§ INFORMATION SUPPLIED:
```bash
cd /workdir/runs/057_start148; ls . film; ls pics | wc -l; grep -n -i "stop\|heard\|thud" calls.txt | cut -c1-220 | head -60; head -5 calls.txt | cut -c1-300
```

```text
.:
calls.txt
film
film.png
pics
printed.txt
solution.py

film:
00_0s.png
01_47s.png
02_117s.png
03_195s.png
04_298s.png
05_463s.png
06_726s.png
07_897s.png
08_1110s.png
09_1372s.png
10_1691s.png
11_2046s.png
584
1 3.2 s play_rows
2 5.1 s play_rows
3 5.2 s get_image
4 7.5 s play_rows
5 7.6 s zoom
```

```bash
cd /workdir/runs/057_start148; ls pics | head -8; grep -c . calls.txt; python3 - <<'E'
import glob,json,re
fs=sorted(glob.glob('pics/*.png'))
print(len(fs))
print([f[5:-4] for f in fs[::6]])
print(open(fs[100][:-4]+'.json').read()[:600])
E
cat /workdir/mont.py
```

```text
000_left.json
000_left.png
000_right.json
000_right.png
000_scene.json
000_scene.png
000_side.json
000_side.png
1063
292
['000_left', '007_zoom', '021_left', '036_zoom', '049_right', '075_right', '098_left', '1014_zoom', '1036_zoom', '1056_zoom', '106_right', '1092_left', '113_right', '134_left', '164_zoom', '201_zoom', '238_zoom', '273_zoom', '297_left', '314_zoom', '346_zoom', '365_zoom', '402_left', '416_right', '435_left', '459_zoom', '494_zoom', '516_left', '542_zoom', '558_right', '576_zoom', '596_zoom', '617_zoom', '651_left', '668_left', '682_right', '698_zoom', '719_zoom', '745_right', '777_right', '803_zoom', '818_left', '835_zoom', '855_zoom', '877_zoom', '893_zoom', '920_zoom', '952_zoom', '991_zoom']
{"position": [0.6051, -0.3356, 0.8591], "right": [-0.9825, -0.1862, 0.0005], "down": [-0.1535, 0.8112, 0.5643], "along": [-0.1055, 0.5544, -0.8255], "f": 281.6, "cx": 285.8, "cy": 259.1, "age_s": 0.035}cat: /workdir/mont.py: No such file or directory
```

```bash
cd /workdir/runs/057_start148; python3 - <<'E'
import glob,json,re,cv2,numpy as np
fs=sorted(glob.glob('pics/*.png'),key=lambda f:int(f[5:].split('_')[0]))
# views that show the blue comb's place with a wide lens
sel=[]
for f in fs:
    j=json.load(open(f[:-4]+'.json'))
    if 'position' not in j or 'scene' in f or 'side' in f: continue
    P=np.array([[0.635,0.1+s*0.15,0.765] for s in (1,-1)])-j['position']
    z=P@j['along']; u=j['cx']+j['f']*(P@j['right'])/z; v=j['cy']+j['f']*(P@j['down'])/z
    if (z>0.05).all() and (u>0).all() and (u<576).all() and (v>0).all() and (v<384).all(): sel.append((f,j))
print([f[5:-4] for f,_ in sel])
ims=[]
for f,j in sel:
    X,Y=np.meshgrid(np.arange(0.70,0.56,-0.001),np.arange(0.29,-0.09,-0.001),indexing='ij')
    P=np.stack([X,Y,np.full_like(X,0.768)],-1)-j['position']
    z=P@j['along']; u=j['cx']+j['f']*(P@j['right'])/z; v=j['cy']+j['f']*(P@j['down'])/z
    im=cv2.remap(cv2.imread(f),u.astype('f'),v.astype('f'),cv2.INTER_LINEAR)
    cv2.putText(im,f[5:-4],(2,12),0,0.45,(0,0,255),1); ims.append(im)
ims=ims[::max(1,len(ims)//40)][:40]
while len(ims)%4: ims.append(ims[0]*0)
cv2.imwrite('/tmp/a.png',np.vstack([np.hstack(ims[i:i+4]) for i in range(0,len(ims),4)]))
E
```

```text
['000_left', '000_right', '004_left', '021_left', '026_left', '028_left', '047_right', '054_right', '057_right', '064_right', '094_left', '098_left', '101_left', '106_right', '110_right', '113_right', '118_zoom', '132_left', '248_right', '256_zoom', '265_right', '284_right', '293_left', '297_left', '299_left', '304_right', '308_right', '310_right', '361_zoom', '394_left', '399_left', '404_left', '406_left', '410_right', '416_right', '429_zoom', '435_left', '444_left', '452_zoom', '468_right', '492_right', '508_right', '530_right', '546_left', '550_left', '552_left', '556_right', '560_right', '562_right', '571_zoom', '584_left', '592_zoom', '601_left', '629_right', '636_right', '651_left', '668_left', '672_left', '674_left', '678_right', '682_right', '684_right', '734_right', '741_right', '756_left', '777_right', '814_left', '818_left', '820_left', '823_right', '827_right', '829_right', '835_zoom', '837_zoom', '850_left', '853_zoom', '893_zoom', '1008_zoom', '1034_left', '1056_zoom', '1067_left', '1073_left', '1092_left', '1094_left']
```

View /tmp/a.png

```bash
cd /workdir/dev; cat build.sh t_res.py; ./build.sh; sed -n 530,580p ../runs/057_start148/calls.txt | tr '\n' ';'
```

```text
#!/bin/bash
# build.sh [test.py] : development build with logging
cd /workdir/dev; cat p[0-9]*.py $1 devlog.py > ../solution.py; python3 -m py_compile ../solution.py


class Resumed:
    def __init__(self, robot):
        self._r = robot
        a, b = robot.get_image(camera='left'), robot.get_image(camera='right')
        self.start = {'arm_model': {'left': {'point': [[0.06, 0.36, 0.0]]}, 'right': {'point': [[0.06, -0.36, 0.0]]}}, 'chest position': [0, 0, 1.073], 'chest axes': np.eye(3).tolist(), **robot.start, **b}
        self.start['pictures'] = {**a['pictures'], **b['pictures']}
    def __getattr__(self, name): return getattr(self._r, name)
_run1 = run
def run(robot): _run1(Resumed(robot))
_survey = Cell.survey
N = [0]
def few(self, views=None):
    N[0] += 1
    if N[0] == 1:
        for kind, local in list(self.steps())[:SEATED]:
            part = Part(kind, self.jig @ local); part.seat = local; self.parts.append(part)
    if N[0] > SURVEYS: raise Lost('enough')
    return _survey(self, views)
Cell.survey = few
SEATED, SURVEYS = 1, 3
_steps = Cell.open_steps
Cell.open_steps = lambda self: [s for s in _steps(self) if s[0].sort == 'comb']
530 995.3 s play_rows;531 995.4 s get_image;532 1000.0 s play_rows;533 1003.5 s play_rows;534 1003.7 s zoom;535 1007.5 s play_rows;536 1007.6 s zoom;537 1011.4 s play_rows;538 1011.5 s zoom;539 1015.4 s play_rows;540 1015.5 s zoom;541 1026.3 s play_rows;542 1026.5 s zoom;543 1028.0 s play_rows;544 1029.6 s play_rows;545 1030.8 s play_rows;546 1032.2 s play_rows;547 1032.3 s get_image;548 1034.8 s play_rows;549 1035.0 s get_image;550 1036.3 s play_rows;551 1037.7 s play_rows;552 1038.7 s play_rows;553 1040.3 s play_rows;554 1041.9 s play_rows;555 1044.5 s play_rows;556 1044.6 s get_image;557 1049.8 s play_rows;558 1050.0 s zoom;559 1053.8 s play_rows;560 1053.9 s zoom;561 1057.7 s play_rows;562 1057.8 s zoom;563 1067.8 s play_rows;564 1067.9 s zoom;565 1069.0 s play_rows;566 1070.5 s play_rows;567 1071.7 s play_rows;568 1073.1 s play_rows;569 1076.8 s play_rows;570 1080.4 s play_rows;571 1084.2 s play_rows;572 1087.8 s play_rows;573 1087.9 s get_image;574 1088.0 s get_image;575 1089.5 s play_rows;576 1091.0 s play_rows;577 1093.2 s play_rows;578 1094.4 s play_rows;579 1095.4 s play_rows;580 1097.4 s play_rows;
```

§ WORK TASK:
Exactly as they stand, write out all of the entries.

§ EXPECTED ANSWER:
```bash
cd /workdir/runs/057_start148; ls . film; ls pics | wc -l; grep -n -i "stop\|heard\|thud" calls.txt | cut -c1-220 | head -60; head -5 calls.txt | cut -c1-300
```

```text
.:
calls.txt
film
film.png
pics
printed.txt
solution.py

film:
00_0s.png
01_47s.png
02_117s.png
03_195s.png
04_298s.png
05_463s.png
06_726s.png
07_897s.png
08_1110s.png
09_1372s.png
10_1691s.png
11_2046s.png
584
1 3.2 s play_rows
2 5.1 s play_rows
3 5.2 s get_image
4 7.5 s play_rows
5 7.6 s zoom
```

```bash
cd /workdir/runs/057_start148; ls pics | head -8; grep -c . calls.txt; python3 - <<'E'
import glob,json,re
fs=sorted(glob.glob('pics/*.png'))
print(len(fs))
print([f[5:-4] for f in fs[::6]])
print(open(fs[100][:-4]+'.json').read()[:600])
E
cat /workdir/mont.py
```

```text
000_left.json
000_left.png
000_right.json
000_right.png
000_scene.json
000_scene.png
000_side.json
000_side.png
1063
292
['000_left', '007_zoom', '021_left', '036_zoom', '049_right', '075_right', '098_left', '1014_zoom', '1036_zoom', '1056_zoom', '106_right', '1092_left', '113_right', '134_left', '164_zoom', '201_zoom', '238_zoom', '273_zoom', '297_left', '314_zoom', '346_zoom', '365_zoom', '402_left', '416_right', '435_left', '459_zoom', '494_zoom', '516_left', '542_zoom', '558_right', '576_zoom', '596_zoom', '617_zoom', '651_left', '668_left', '682_right', '698_zoom', '719_zoom', '745_right', '777_right', '803_zoom', '818_left', '835_zoom', '855_zoom', '877_zoom', '893_zoom', '920_zoom', '952_zoom', '991_zoom']
{"position": [0.6051, -0.3356, 0.8591], "right": [-0.9825, -0.1862, 0.0005], "down": [-0.1535, 0.8112, 0.5643], "along": [-0.1055, 0.5544, -0.8255], "f": 281.6, "cx": 285.8, "cy": 259.1, "age_s": 0.035}cat: /workdir/mont.py: No such file or directory
```

```bash
cd /workdir/runs/057_start148; python3 - <<'E'
import glob,json,re,cv2,numpy as np
fs=sorted(glob.glob('pics/*.png'),key=lambda f:int(f[5:].split('_')[0]))
# views that show the blue comb's place with a wide lens
sel=[]
for f in fs:
    j=json.load(open(f[:-4]+'.json'))
    if 'position' not in j or 'scene' in f or 'side' in f: continue
    P=np.array([[0.635,0.1+s*0.15,0.765] for s in (1,-1)])-j['position']
    z=P@j['along']; u=j['cx']+j['f']*(P@j['right'])/z; v=j['cy']+j['f']*(P@j['down'])/z
    if (z>0.05).all() and (u>0).all() and (u<576).all() and (v>0).all() and (v<384).all(): sel.append((f,j))
print([f[5:-4] for f,_ in sel])
ims=[]
for f,j in sel:
    X,Y=np.meshgrid(np.arange(0.70,0.56,-0.001),np.arange(0.29,-0.09,-0.001),indexing='ij')
    P=np.stack([X,Y,np.full_like(X,0.768)],-1)-j['position']
    z=P@j['along']; u=j['cx']+j['f']*(P@j['right'])/z; v=j['cy']+j['f']*(P@j['down'])/z
    im=cv2.remap(cv2.imread(f),u.astype('f'),v.astype('f'),cv2.INTER_LINEAR)
    cv2.putText(im,f[5:-4],(2,12),0,0.45,(0,0,255),1); ims.append(im)
ims=ims[::max(1,len(ims)//40)][:40]
while len(ims)%4: ims.append(ims[0]*0)
cv2.imwrite('/tmp/a.png',np.vstack([np.hstack(ims[i:i+4]) for i in range(0,len(ims),4)]))
E
```

```text
['000_left', '000_right', '004_left', '021_left', '026_left', '028_left', '047_right', '054_right', '057_right', '064_right', '094_left', '098_left', '101_left', '106_right', '110_right', '113_right', '118_zoom', '132_left', '248_right', '256_zoom', '265_right', '284_right', '293_left', '297_left', '299_left', '304_right', '308_right', '310_right', '361_zoom', '394_left', '399_left', '404_left', '406_left', '410_right', '416_right', '429_zoom', '435_left', '444_left', '452_zoom', '468_right', '492_right', '508_right', '530_right', '546_left', '550_left', '552_left', '556_right', '560_right', '562_right', '571_zoom', '584_left', '592_zoom', '601_left', '629_right', '636_right', '651_left', '668_left', '672_left', '674_left', '678_right', '682_right', '684_right', '734_right', '741_right', '756_left', '777_right', '814_left', '818_left', '820_left', '823_right', '827_right', '829_right', '835_zoom', '837_zoom', '850_left', '853_zoom', '893_zoom', '1008_zoom', '1034_left', '1056_zoom', '1067_left', '1073_left', '1092_left', '1094_left']
```

View /tmp/a.png

```bash
cd /workdir/dev; cat build.sh t_res.py; ./build.sh; sed -n 530,580p ../runs/057_start148/calls.txt | tr '\n' ';'
```

```text
#!/bin/bash
# build.sh [test.py] : development build with logging
cd /workdir/dev; cat p[0-9]*.py $1 devlog.py > ../solution.py; python3 -m py_compile ../solution.py


class Resumed:
    def __init__(self, robot):
        self._r = robot
        a, b = robot.get_image(camera='left'), robot.get_image(camera='right')
        self.start = {'arm_model': {'left': {'point': [[0.06, 0.36, 0.0]]}, 'right': {'point': [[0.06, -0.36, 0.0]]}}, 'chest position': [0, 0, 1.073], 'chest axes': np.eye(3).tolist(), **robot.start, **b}
        self.start['pictures'] = {**a['pictures'], **b['pictures']}
    def __getattr__(self, name): return getattr(self._r, name)
_run1 = run
def run(robot): _run1(Resumed(robot))
_survey = Cell.survey
N = [0]
def few(self, views=None):
    N[0] += 1
    if N[0] == 1:
        for kind, local in list(self.steps())[:SEATED]:
            part = Part(kind, self.jig @ local); part.seat = local; self.parts.append(part)
    if N[0] > SURVEYS: raise Lost('enough')
    return _survey(self, views)
Cell.survey = few
SEATED, SURVEYS = 1, 3
_steps = Cell.open_steps
Cell.open_steps = lambda self: [s for s in _steps(self) if s[0].sort == 'comb']
530 995.3 s play_rows;531 995.4 s get_image;532 1000.0 s play_rows;533 1003.5 s play_rows;534 1003.7 s zoom;535 1007.5 s play_rows;536 1007.6 s zoom;537 1011.4 s play_rows;538 1011.5 s zoom;539 1015.4 s play_rows;540 1015.5 s zoom;541 1026.3 s play_rows;542 1026.5 s zoom;543 1028.0 s play_rows;544 1029.6 s play_rows;545 1030.8 s play_rows;546 1032.2 s play_rows;547 1032.3 s get_image;548 1034.8 s play_rows;549 1035.0 s get_image;550 1036.3 s play_rows;551 1037.7 s play_rows;552 1038.7 s play_rows;553 1040.3 s play_rows;554 1041.9 s play_rows;555 1044.5 s play_rows;556 1044.6 s get_image;557 1049.8 s play_rows;558 1050.0 s zoom;559 1053.8 s play_rows;560 1053.9 s zoom;561 1057.7 s play_rows;562 1057.8 s zoom;563 1067.8 s play_rows;564 1067.9 s zoom;565 1069.0 s play_rows;566 1070.5 s play_rows;567 1071.7 s play_rows;568 1073.1 s play_rows;569 1076.8 s play_rows;570 1080.4 s play_rows;571 1084.2 s play_rows;572 1087.8 s play_rows;573 1087.9 s get_image;574 1088.0 s get_image;575 1089.5 s play_rows;576 1091.0 s play_rows;577 1093.2 s play_rows;578 1094.4 s play_rows;579 1095.4 s play_rows;580 1097.4 s play_rows;
```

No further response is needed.